Results/Treatment: In addition to saline diuresis, he received subcutaneous (S/C) calcitonin 200 IU TDS for 3 days and a dose of S/C Denosumab 60 mg. He showed marked improvement clinically and biochemically (Table 1). CT-guided adrenal biopsy was performed and histopathology of the biopsy established the diagnosis of diffuse large B-cell lymphoma (DLBCL) with high Ki-67 (>90%). Staging done via FDG PET-CT showed extensive disease involving both supra and infra-diaphragmatic lymph nodes, spleen, lung and brain. Treatment with intravenous dexamethasone and pre-phase cyclophosphamide was initiated. Unfortunately, he succumbed after developing sepsis post-treatment.

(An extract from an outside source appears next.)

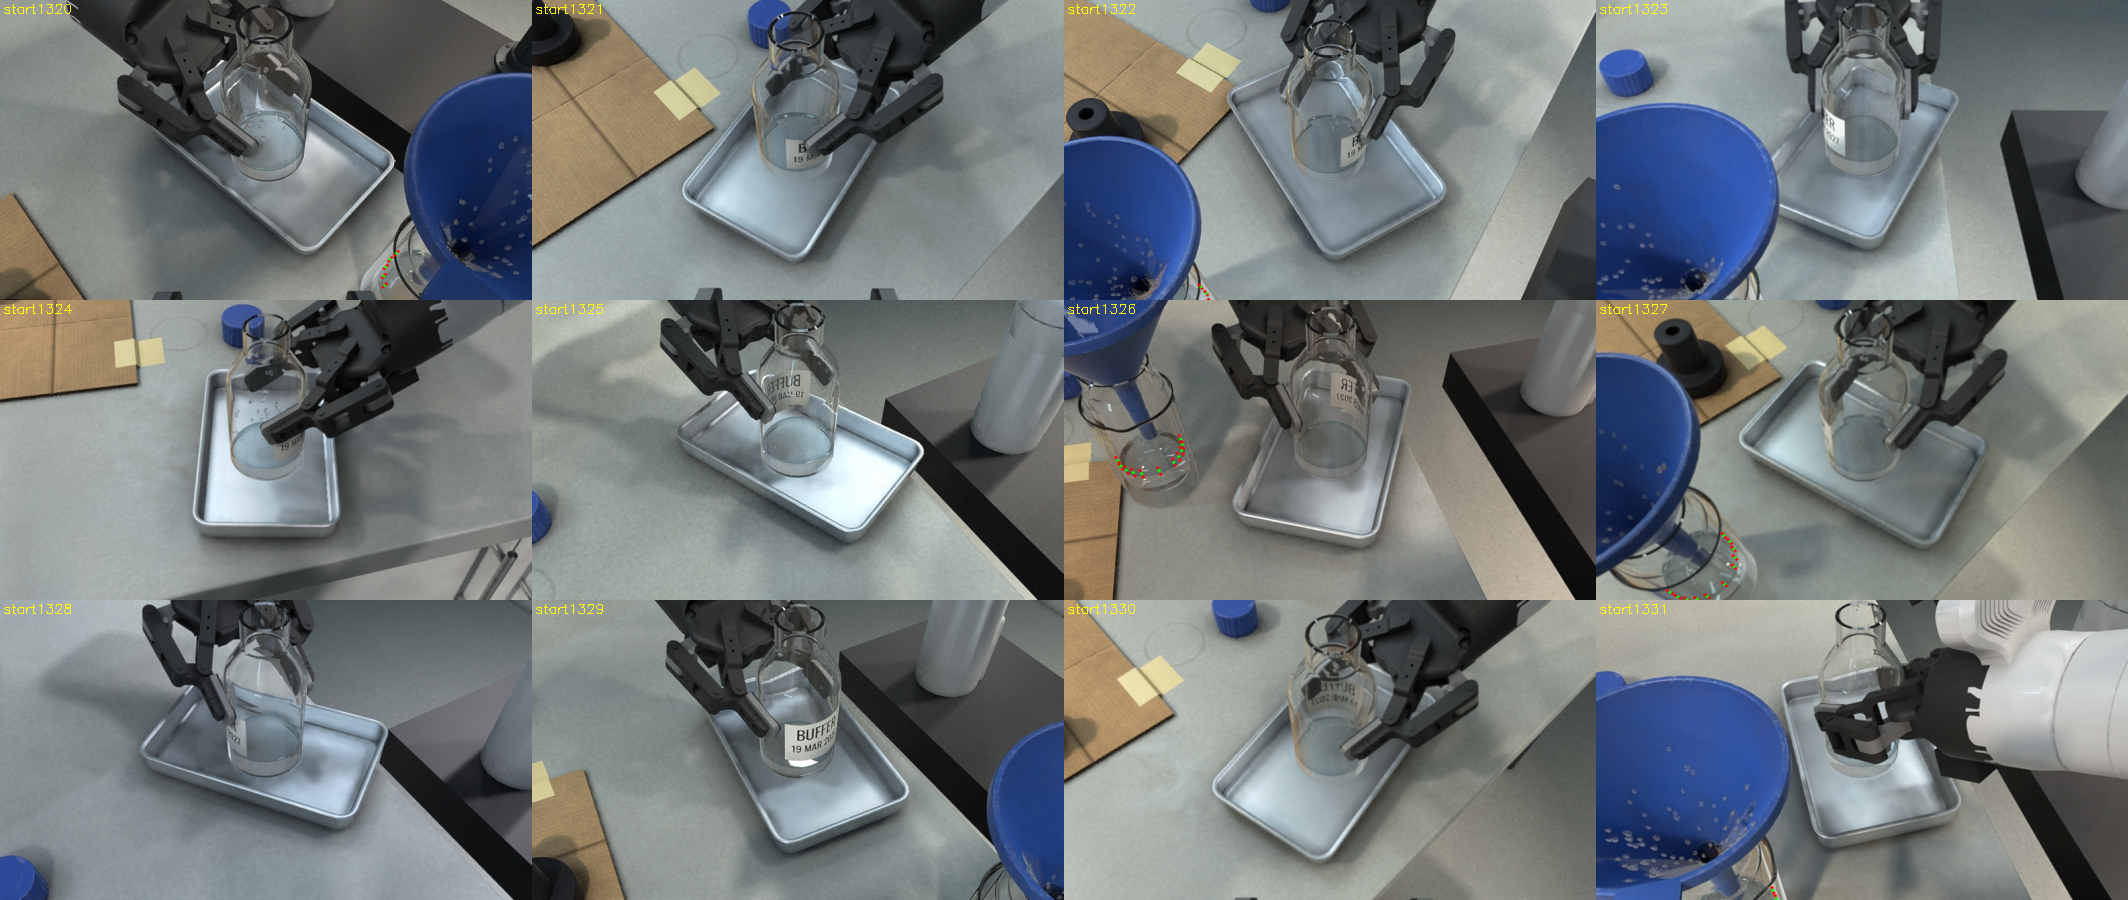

Conclusion/Discussion Points: This case highlights primary adrenal lymphoma (PAL) as a rare but lethal cause of bilateral adrenal lesions. PAL accounts for <1% of non-Hodgkin lymphomas and CT-guided adrenal biopsy is the gold standard to establish the diagnosis. R-CHOP (Rituximab, Cyclophosphamide, Doxorubicin, Vincristine, Prednisolone) chemotherapy regime remains the mainstay of treatment, though the long-term prognosis remains guarded with reported median survival time of 14 months (based on a study of 136 patients with PAL). Besides hypercalcemia, a more prevalent endocrine complication in these patients is adrenal insufficiency, which requires prompt intervention if present.